Not much happens at first beyond Julie’s amusingly testy, politely antagonistic exchange at check-in with the hotel receptionist (a dryly funny Carly-Sophia Davies). The women settle into their room, a cozy double lined with toile wallpaper and furnished with separate beds and some strategically placed mirrors that Hogg soon has wicked fun with. Mother and daughter are close, though Julie’s doting on Rosalind isn’t always welcome. Rosalind spends a lot of time in bed; she also seems untroubled by the mansion’s eerie noises, its spooky gloom and the loud rhythmic banging that keeps Julie up at night.
Given Hogg’s interest in memory and her expressionistic use of space it was perhaps inevitable that she’d make a ghost story, though “The Eternal Daughter” doesn’t as much conform to the genre template as playfully nip at its edges. It’s not for nothing that the first words you hear are “well, there was something strange….” Yet while Hogg comes at genre obliquely, she also makes great use of horror’s greatest hits by deploying creaking doors, billowing curtains and ominous shadows. And then there’s the pale-gray face at a window that Julie sees at night while out walking the dog.
The mother and daughter, their differences, similarities, tenderness and love are the story, which Hogg fills in with chatter, reminiscences, precise details, private rituals and lingering looks. You see how Julie methodically, and with a hint of odd urgency, unpacks her luggage, and how Rosalind daintily removes a tablet from a pillbox. And while you may shriek in mock-horror at some mother-daughter passive-aggression — “What do you think, Mum?” Julie asks of Rosalind, who answers “What do you think?” — Hogg doesn’t peel away the character’s psychological layers. Their mysteries, as she will tenderly reveal, lie elsewhere.
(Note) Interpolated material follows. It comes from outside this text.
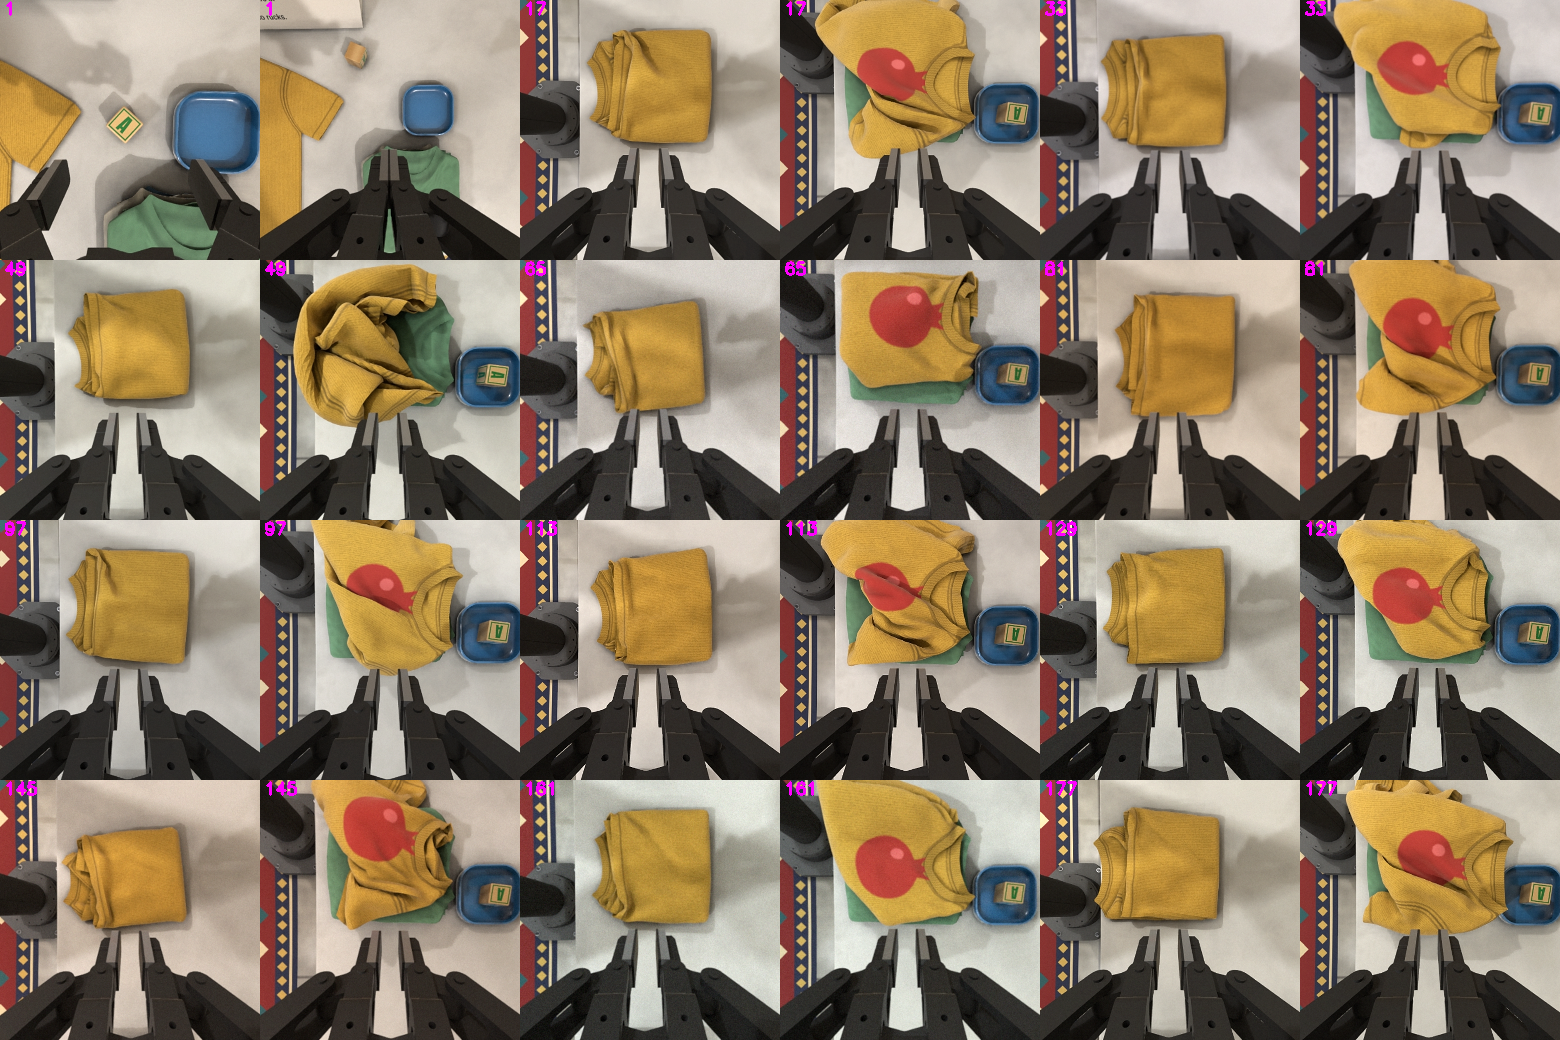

Notable effort has gone into visually distinguishing Julie and Rosalind beyond just their hair and clothes, including the use of some discreet makeup and careful lensing. Even so, the characters look more conspicuously alike than not, a resemblance that underlines their bonds, familial and otherwise, even as it evokes the figure of the doppelgänger, another horror staple. In classic examples, the doppelgänger serves as a sinister, even monstrous double (Dr. Jekyll, meet Mr. Hyde). Here, the doubling can be subtle, but it does suggest that there are alternative realities in play, an idea that Hogg conveys early on with some clever, destabilizing mirrored images — something definitely weird this way comes.